The Tax and Customs Board (MTA) has signed an agreement with Online accommodation and hospitality marketplace Airbnb which enables hosts to automatically report earnings.
Tax authority signs unique agreement with Airbnb
The MTA and Airbnb held a joint press conference on Wednesday, announcing the agreement's signing as well as the new system and its rationale.
The main premise, according to MTA deputy director Rivo Reitmann, is to keep things simple, meaning that Airbnb hosts who declare their income in line with requirements have nothing to be worried about.
Voluntary info sharing
A reported 2,600 Airbnb hosts in Estonia accommodated 130,000 guests in 2017; on average an Airbnb host sharing their accommodation 24 nights in a year could bring in €1,500 for their troubles.
The new system rests on a voluntary basis, something Mr Reitmann said had already worked successfully with taxi hailing app Taxify and ridesharing app Uber, leading to a rise in revenue on a yearly basis.

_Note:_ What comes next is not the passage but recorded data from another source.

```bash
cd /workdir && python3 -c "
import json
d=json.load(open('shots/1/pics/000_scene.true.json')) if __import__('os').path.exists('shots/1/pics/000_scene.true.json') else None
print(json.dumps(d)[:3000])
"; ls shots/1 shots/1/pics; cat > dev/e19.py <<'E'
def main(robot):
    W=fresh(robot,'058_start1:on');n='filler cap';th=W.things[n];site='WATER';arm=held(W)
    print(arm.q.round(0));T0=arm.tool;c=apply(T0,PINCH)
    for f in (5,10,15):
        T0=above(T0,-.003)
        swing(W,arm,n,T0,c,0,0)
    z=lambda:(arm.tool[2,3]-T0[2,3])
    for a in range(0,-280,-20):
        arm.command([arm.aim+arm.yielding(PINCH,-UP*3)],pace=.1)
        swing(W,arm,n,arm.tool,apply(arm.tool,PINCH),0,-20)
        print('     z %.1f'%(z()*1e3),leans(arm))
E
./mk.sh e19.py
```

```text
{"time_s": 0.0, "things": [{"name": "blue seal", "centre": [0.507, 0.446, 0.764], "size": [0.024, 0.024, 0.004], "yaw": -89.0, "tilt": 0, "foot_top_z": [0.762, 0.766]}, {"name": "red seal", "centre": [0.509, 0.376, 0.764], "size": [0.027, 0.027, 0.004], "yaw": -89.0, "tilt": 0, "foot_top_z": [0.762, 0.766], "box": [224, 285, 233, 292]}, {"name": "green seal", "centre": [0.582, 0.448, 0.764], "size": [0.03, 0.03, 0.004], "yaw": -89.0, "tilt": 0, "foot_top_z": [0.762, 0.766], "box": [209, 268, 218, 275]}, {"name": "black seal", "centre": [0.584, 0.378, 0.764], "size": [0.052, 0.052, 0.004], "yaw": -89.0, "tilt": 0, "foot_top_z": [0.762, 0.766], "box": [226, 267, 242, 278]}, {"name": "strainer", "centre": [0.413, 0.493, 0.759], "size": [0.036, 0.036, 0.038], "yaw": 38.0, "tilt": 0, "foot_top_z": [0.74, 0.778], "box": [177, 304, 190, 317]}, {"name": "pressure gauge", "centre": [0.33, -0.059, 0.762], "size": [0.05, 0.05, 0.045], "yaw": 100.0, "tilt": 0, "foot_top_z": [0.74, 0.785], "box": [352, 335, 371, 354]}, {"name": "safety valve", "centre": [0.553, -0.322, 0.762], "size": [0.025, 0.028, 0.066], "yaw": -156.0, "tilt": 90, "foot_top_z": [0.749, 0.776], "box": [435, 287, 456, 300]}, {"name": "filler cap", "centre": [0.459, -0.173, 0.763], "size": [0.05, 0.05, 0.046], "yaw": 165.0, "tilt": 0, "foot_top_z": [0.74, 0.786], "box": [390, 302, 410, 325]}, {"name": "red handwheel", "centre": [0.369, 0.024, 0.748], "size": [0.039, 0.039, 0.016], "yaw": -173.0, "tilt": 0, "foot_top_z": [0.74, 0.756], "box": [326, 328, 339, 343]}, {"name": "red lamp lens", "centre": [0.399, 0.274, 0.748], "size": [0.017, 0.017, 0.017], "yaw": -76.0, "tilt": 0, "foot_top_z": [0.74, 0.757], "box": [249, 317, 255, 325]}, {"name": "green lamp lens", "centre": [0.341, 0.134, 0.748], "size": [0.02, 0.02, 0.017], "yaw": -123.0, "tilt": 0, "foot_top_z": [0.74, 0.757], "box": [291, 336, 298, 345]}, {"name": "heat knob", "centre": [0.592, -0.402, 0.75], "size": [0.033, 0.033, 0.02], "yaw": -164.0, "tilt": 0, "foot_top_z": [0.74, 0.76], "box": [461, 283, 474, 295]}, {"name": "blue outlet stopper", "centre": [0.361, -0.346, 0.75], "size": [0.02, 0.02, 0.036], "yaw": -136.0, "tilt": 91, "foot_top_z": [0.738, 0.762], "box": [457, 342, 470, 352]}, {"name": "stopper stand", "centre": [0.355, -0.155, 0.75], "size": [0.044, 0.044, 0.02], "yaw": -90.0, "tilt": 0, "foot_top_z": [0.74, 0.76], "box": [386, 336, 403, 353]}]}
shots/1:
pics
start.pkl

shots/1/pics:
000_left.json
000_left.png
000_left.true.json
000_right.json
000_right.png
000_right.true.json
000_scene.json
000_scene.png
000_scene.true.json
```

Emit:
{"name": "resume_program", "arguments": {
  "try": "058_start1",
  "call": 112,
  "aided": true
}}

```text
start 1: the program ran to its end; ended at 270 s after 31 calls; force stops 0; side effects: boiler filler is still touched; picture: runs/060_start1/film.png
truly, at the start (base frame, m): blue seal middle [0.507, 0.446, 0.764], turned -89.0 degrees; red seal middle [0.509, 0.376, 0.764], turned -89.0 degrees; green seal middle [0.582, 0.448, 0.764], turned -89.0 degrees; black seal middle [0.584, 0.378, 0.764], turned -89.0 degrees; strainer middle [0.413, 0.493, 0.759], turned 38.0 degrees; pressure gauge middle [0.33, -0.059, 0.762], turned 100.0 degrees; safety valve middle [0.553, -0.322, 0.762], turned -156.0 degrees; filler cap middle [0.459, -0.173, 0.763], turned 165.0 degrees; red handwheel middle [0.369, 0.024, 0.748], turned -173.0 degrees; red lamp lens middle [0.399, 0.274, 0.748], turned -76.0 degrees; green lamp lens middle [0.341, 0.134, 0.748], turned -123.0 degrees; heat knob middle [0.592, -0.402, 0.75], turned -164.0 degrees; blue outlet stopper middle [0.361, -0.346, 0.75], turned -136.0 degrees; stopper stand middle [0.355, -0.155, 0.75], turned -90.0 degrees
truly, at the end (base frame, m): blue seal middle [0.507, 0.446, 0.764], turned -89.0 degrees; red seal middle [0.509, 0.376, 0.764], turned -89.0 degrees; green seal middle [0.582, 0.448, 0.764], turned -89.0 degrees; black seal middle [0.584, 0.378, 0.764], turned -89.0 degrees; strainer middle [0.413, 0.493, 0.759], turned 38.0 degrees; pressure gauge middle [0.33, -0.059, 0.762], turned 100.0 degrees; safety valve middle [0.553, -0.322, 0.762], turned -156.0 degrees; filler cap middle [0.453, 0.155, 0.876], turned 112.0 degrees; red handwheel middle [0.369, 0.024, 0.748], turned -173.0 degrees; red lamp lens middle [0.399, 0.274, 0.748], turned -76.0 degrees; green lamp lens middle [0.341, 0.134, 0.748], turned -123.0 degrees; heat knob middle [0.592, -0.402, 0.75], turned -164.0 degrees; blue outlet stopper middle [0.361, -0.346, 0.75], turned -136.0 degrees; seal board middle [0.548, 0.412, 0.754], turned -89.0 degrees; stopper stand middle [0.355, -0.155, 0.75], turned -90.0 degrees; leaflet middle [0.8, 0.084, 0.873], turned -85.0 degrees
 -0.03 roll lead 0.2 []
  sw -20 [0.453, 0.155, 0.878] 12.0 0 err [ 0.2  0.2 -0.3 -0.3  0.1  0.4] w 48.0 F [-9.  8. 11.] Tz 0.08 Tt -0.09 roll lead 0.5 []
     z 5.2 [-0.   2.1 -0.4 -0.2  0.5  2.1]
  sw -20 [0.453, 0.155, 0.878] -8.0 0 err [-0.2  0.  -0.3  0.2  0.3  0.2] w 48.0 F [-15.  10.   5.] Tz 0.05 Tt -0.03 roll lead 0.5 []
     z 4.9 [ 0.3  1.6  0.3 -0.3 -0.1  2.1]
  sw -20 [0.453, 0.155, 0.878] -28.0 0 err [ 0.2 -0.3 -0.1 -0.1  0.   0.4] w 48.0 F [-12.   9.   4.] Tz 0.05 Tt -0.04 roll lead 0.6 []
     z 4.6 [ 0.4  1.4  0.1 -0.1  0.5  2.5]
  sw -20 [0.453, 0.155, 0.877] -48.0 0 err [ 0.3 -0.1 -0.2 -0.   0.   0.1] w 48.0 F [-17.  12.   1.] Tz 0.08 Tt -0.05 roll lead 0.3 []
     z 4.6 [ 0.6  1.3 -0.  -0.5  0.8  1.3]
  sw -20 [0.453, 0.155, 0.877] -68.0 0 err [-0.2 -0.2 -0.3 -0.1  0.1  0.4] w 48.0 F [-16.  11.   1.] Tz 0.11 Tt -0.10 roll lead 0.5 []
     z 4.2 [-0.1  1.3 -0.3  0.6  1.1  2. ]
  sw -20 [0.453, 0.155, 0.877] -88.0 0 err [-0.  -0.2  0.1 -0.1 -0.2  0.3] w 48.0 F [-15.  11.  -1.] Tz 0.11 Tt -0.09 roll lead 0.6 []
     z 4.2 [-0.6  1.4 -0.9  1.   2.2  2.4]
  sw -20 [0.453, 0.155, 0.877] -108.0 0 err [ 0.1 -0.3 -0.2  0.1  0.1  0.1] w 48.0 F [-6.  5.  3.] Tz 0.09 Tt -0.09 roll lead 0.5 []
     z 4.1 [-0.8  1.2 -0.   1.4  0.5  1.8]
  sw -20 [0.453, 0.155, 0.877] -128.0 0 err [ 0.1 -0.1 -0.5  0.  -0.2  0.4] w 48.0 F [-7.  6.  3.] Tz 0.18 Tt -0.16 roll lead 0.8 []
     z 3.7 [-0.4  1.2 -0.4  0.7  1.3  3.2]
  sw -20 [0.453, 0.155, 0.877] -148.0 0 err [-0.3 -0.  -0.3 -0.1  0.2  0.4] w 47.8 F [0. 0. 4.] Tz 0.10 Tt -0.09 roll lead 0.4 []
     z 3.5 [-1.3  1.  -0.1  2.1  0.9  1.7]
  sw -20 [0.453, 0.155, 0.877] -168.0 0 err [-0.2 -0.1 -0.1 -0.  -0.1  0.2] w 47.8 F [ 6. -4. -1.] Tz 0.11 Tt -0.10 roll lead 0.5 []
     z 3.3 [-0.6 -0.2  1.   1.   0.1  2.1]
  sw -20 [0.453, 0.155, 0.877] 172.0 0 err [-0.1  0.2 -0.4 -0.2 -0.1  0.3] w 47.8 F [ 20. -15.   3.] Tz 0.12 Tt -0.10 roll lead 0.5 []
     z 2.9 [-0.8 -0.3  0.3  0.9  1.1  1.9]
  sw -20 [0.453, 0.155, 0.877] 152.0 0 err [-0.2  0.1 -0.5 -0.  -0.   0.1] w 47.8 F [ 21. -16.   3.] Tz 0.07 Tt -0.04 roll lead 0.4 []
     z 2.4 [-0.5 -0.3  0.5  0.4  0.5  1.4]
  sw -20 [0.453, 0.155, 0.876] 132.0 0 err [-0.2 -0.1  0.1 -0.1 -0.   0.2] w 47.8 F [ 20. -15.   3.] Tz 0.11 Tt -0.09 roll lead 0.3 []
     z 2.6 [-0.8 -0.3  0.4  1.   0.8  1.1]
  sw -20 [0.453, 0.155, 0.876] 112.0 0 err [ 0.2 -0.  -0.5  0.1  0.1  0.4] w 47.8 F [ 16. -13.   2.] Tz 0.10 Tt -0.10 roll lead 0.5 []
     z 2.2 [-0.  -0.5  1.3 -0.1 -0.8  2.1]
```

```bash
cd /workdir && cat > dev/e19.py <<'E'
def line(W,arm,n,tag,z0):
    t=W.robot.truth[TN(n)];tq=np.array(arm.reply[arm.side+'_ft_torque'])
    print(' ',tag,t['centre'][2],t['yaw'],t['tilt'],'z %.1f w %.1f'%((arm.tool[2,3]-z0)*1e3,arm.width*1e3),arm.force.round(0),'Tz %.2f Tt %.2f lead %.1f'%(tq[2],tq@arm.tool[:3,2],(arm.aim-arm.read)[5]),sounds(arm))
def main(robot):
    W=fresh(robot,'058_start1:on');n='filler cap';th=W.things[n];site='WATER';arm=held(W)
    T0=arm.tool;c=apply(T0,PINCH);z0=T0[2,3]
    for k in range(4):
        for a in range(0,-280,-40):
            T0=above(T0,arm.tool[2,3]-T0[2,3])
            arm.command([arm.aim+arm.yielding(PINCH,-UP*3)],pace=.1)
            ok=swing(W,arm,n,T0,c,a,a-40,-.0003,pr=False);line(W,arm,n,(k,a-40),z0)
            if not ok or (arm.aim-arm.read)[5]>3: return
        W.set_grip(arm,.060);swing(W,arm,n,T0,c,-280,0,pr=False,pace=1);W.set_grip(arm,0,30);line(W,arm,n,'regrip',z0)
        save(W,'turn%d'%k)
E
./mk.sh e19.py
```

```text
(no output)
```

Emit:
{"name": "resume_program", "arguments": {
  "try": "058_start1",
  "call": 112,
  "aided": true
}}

Under the voluntary system, an Airbnb host simply has to give consent to the company to share their details with the MTA, after which any tax payable will be calculated and added to the individual's tax return for the year.
The simplification is in line with both Estonian authorities' vision of a streamlined, e-Estonia, and Airbnb's mission to evangelise the home-sharing economy globally.
Where it differs from Taxify and Uber is that the agreement is international, whereas the latter retain local representatives in Estonia.
"We believe tax collection needs to be simple, clear and user-friendly. The online sharing economy allows people to provide services in an efficient manner, but also make it easier to fulfil tax obligations. The collaboration with Airbnb will make paying taxes even simpler for hosts who share their homes in Estonia,'' said Mr Reitmann.
First of its kind
Airbnb's Director for Public Policy for Europe, the Middle East and North Africa, Patrick Robinson, said that whilst the company has concluded aroudn 500 agreements with national authorities worldwide, Estonia, was the first place where user-friendly tech had been used in this way.
"Hosts want to pay their fair share of tax and we want to help. By working together with the Estonian authorities, a champion in e-governance and strong supporter of the sharing economy, we are making income tax simpler for hosts, while helping the government to benefit from new revenue streams generated by home sharing. We want to be good partners in Estonia and work with more governments around the world to spread the benefits of home sharing,'' Mr Robinson said.
The voluntary reporting tool goes live to users on 14 December, it is reported.
Since 2016 legal individuals have been requried, when submitting a tax return, to declare any rental income, which is subject to income tax. The Estonian Association of Hotels and Restaurants (EHRL) had earlier criticised Airbnb for unfair competition and encouraging a hidden economy in the sector.